Guillermo del Toro’s Pinocchio – Review

You all know this story. The Disneyfication of Carlo Collodi’s tale of the wooden boy has long fascinated filmmakers, pushing many to try to adapt their own versions and mostly falling through the cracks. We’ve been granted two versions of the tale in 2022, with one being a horrifyingly bland offering from Disney by way of Robert Zemeckis and the other produced by Netflix and directed by Guillermo del Toro.

This is a passion project for a director that I’ve long been fond of, all the way back to seeing Pan’s Labyrinth in 2006 with no knowledge of what I was getting into. His take on the tale of the wooden boy comes to life in a format he’s never played in before, teaming up with first-time director Mark Gustafson to create a stop-motion world that feels more alive and tangible than most special effects extravaganzas I’ve seen this year. It’s luscious, built out of silicone and metal wiring rather than the wood Pinocchio is said to be carved from, and there’s so much light and life in this world of horrors and sorrow that it’s hard not to feel joy at this kind of delight.
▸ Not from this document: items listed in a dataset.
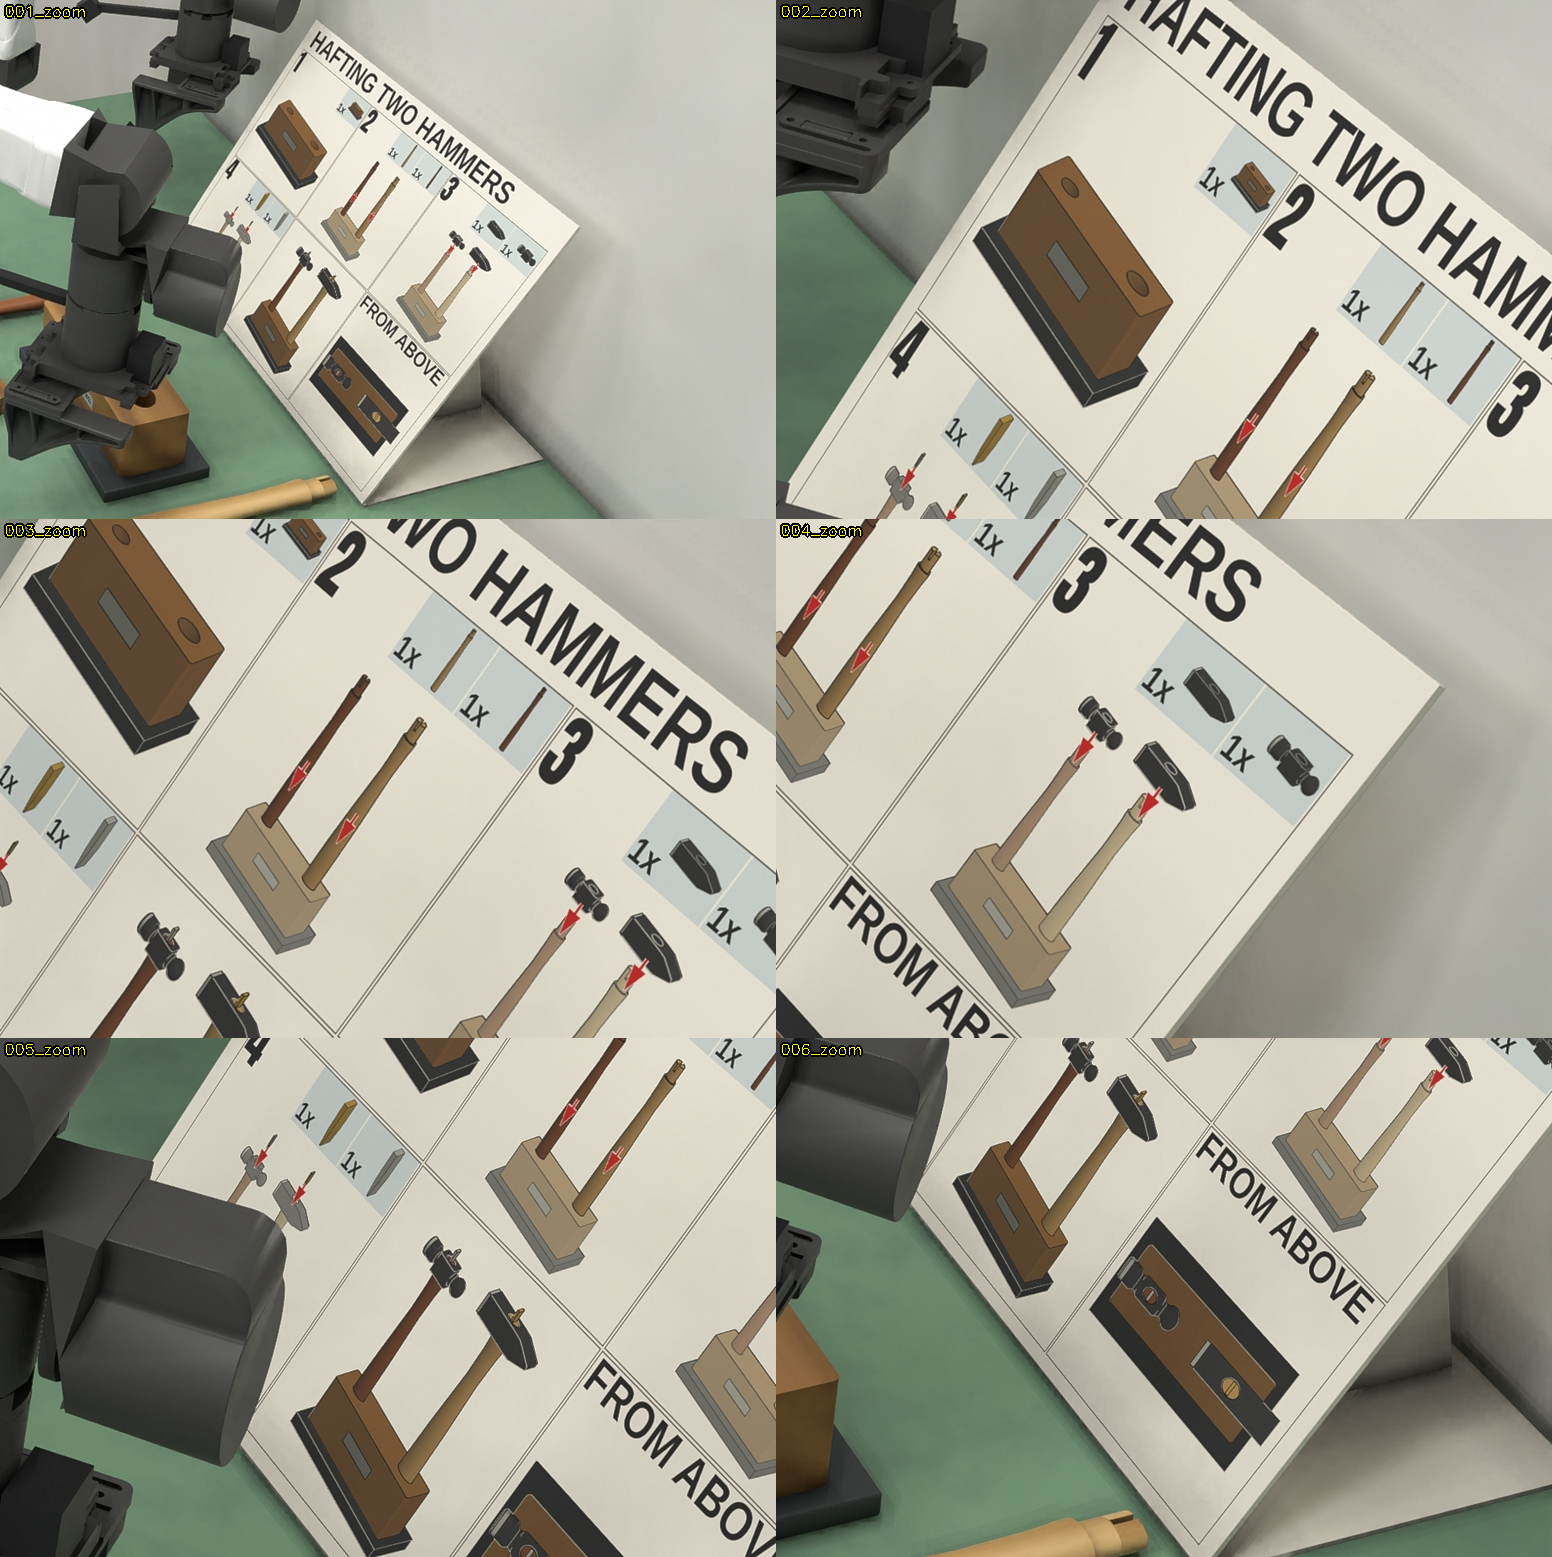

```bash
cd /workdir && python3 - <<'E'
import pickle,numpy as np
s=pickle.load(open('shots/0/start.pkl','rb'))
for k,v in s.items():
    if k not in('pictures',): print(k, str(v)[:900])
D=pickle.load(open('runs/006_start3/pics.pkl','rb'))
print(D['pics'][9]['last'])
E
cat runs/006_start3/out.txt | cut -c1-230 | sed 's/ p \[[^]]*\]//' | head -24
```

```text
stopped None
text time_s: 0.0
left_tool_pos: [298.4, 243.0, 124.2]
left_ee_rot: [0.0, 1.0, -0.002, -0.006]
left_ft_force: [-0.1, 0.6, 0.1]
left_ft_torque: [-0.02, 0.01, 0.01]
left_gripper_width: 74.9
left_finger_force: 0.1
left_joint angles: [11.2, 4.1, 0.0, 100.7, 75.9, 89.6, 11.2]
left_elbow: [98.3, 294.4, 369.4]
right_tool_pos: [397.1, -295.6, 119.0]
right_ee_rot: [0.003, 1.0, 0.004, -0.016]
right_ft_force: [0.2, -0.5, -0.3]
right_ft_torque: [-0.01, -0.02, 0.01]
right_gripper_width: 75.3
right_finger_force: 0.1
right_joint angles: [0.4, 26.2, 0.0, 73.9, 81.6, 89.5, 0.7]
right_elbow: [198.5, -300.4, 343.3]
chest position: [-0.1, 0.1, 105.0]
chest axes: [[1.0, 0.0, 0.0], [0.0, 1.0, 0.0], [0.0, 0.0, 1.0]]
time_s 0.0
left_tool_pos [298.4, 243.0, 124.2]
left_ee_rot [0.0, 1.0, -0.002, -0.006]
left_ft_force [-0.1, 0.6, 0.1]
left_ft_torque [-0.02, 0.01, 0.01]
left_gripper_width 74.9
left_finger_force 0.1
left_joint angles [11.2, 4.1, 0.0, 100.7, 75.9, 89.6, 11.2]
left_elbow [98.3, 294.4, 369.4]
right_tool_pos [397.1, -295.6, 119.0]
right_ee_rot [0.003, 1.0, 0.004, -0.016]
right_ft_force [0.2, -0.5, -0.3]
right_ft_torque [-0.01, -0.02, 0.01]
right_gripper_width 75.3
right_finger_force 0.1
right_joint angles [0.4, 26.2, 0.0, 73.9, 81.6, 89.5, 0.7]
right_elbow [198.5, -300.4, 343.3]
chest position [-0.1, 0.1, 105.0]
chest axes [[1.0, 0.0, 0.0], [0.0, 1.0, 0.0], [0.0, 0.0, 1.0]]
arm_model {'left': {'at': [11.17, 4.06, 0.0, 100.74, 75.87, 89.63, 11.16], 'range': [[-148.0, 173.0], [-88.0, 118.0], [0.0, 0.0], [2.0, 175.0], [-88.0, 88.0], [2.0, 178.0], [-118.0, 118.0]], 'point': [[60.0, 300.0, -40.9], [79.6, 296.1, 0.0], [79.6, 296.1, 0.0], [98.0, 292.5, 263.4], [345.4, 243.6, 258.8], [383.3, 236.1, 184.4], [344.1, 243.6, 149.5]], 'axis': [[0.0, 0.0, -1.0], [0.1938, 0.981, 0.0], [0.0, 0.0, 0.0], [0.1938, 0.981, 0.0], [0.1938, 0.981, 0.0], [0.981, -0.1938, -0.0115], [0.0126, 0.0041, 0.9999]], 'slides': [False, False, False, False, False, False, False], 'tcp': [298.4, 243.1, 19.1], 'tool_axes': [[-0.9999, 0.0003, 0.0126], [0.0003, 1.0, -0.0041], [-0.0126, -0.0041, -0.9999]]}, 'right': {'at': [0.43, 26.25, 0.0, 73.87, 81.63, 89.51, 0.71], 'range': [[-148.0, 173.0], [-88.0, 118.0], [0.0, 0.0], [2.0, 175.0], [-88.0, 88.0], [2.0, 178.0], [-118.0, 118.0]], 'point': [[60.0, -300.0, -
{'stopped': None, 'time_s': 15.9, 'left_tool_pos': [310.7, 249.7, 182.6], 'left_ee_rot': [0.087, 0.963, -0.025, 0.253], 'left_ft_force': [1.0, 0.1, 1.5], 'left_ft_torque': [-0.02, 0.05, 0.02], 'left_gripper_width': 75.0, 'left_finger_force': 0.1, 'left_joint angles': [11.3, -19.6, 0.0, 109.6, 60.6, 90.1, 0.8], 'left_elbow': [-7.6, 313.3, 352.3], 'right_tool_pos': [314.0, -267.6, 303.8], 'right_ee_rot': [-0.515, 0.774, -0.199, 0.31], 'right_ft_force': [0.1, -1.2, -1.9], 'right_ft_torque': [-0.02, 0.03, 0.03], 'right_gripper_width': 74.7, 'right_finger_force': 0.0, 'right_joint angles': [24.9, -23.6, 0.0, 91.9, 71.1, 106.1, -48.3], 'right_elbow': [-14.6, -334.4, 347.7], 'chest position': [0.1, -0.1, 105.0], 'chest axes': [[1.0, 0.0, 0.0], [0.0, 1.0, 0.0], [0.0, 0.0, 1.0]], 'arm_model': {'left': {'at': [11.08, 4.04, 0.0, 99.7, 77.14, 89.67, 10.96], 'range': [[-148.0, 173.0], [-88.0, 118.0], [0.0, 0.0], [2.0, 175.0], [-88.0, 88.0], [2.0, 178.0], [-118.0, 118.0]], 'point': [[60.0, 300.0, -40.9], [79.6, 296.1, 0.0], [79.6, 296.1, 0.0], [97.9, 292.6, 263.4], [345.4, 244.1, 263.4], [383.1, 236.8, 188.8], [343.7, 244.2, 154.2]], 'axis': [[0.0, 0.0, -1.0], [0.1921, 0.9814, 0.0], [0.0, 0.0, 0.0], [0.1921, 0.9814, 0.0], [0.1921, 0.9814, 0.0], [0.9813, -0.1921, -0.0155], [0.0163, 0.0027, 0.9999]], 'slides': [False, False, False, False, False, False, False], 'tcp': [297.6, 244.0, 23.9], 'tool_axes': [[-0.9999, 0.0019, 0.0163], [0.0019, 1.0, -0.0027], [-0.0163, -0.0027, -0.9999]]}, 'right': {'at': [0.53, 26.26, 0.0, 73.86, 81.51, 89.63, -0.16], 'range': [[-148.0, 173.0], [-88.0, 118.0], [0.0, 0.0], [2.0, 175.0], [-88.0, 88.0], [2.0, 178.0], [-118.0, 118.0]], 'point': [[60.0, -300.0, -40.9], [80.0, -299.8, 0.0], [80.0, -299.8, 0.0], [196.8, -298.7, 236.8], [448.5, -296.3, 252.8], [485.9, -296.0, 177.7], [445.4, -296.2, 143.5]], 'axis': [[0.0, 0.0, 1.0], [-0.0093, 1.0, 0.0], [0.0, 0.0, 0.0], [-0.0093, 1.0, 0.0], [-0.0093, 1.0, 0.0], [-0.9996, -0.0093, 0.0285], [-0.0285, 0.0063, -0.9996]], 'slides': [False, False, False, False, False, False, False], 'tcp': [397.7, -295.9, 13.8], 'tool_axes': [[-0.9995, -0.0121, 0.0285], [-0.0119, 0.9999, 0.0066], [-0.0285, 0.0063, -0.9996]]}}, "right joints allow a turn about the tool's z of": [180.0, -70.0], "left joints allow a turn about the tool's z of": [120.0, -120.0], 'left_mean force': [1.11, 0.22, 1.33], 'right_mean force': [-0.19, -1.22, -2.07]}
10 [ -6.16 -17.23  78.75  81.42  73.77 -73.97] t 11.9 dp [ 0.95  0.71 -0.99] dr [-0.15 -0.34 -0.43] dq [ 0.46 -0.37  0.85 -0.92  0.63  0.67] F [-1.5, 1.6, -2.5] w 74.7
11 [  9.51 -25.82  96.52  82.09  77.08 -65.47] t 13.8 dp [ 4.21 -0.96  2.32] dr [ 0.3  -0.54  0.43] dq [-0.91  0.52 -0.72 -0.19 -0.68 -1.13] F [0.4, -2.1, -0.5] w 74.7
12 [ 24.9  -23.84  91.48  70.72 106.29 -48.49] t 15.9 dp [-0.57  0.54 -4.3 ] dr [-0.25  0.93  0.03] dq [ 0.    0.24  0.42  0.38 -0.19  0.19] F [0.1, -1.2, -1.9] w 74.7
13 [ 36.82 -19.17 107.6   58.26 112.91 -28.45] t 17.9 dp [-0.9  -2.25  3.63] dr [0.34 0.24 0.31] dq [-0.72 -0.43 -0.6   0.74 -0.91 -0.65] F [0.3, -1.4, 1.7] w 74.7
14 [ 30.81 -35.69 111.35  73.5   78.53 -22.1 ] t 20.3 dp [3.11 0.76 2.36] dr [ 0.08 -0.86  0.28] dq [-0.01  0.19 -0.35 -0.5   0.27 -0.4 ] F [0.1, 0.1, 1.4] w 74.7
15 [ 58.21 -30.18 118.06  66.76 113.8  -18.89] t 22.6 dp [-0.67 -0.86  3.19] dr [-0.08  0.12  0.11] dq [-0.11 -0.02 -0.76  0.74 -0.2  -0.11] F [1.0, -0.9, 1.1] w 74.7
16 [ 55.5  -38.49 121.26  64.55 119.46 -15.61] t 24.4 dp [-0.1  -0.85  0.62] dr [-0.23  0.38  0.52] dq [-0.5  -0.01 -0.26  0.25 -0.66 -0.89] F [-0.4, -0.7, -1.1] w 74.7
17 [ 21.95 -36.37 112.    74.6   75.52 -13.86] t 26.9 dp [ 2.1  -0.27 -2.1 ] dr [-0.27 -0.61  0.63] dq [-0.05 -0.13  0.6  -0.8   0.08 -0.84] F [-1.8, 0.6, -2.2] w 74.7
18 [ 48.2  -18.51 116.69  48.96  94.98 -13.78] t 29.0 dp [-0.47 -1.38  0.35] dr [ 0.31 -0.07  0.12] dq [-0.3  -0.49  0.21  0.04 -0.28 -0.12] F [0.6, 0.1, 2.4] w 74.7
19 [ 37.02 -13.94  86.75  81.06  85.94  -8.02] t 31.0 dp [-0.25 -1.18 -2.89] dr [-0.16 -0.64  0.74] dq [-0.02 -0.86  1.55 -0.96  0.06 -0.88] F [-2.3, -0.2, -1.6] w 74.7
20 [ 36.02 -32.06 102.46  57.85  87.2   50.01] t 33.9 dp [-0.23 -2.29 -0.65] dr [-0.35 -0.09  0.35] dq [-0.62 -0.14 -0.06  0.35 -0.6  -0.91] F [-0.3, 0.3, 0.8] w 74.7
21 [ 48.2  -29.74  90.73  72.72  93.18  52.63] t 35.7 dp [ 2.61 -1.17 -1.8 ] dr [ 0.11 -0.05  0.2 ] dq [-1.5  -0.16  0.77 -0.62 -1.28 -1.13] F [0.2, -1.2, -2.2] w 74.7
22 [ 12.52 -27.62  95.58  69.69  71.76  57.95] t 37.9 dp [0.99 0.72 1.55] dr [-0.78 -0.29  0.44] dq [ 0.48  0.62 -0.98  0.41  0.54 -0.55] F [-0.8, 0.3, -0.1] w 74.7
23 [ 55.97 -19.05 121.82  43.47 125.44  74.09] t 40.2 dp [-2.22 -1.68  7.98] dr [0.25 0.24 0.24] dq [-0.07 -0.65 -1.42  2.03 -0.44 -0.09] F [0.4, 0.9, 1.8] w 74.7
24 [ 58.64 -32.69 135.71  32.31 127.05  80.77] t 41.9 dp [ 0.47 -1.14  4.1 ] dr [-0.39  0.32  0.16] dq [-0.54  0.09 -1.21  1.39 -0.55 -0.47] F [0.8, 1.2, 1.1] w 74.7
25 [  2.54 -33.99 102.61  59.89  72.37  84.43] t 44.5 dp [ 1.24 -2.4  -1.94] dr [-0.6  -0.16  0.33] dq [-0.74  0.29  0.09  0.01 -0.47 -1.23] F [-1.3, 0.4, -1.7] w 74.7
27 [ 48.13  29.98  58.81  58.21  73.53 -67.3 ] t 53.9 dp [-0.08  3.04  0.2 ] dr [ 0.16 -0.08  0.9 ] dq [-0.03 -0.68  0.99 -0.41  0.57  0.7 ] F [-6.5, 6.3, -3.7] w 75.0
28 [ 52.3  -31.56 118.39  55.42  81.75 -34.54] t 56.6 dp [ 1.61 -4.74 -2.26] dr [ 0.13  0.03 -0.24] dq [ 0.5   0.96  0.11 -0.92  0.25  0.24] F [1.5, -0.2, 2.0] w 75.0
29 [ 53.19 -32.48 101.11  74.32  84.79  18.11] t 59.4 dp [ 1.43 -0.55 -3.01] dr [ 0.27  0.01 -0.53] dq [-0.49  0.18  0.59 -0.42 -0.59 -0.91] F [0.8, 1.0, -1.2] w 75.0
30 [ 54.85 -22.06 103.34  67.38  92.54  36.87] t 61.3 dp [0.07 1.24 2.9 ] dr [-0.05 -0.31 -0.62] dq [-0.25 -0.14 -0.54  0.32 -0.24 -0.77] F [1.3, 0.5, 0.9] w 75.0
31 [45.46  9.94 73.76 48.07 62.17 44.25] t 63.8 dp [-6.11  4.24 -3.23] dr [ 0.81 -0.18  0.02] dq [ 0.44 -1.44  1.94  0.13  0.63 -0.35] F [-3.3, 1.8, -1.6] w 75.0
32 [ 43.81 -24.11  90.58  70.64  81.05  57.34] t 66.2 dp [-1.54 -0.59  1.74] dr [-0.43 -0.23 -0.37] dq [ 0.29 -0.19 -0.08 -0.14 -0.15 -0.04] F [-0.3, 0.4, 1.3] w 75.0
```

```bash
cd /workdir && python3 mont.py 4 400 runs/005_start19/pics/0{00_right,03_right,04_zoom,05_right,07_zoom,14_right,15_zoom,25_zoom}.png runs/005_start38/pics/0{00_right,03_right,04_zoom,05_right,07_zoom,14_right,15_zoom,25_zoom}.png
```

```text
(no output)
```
And while most would look for a slightly darker take on the films made by Disney we are instead served something much more difficult to grapple with. Published in 1883, the original The Adventures of Pinocchio by Collodi was a moral tale about obedience that was targeted at children. Del Toro has crafted something kids can enjoy, but he’s also stuck to his guns and delivered a film that is horrifyingly stark in its depiction of fascism as it rose to power in Italy under the boot of Benito Mussolini. Fascism remains the director’s greatest fear, one that he continues to grapple with as he works his way through horrors and romances alike, but Pinocchio does perhaps the most frighteningly blunt work he could possibly have offered. Whether skewering parasocial relationships/politician worship, child soldiers being taught that war is a game they can win, or merely the abuse offered as love by those who believe themselves superior, Del Toro never shies away from his talent for mixing a message with those delightfully upsetting and whimsical images we all came to love him for.

Those visuals are perfectly rendered through the stop-motion work. Animation is complicated and difficult, often taking years to produce, but what Del Toro and Gustafson have created here is nothing short of stunning. Voice actors are only one part of the performance and there’s a marvelous job done by all, but the true star of Pinocchio is the animation team. When Geppetto (David Bradley) loses his son you feel it, his cries of agony paired perfectly well with an animate object that feels both of this world and another. His wooden second son is another matter altogether, put together by the drunken toy master in the dark of night after a severe bout of sorrow and regretted immediately on the morrow when the thing rises to life. Pinocchio (Gregory Mann) moves like the cobbled-together creature he is, more akin to Sadako or Kayako than any Disney design, but there’s a sweetness to the rambunctious and curious little kid. He’s kind and open, frightened and loving, and often all of these at the same time with an expressive face that’s as endearing as it is off-putting. His fragility is marked by multiple instances of damage and threat, with the boy constantly in danger and yet rakishly dashing ahead into any fray without always understanding what he’s doing. Ewan McGregor’s take on Sebastian J. Cricket is perhaps the most fun performance in the film, serving as both a counter to the ecumenical stances on morality (that align heavily with the fascism rising in Italy at that time) and comic relief. These great voice performances are joined by Christoph Waltz as the wicked Count Volpe, the villain of the film, Tilda Swinton as a creature of unknowable magic, Ron Perlman as a father that cannot decide if he loves supremacy or his son, and just for kicks Cate Blanchett as Spazzatura the monkey. All of these performances, from the animation team to the voice actors, come together to create a dynamic and thoroughly rousing film experience.

Music has always been key to the story, whether it be Geppetto singing to his wooden son with his accordion or the Disney weaponization of “When You Wish Upon a Star.” Alexandre Desplat returns to the del Toro fold after an absence for Nightmare Alley. Challenging himself to only use wooden instruments, the composer has drawn up a series of original songs as well as a score and it might be one of the best offerings of his career. It’s whimsical and not unlike his work on del Toro’s last film, The Shape of Water, but there’s a wide-eyed sincerity this time around and it carries on to become something wholly worthwhile in a film full of wonders.

It’s such a sad thing that Netflix picked this up. Its brief theatrical run will sadly be missed by most, but for those paying attention, you may find that it’s playing briefly in your area. I urge you to see it in a theater, allowing the way this is put together to really sink in and let you marinate in it. This could go down as one of the director’s best films, and I think it deserves to be seen the way he hoped it would be.

Pinocchio is currently playing in select theatres, followed by a Netflix release on December 9th.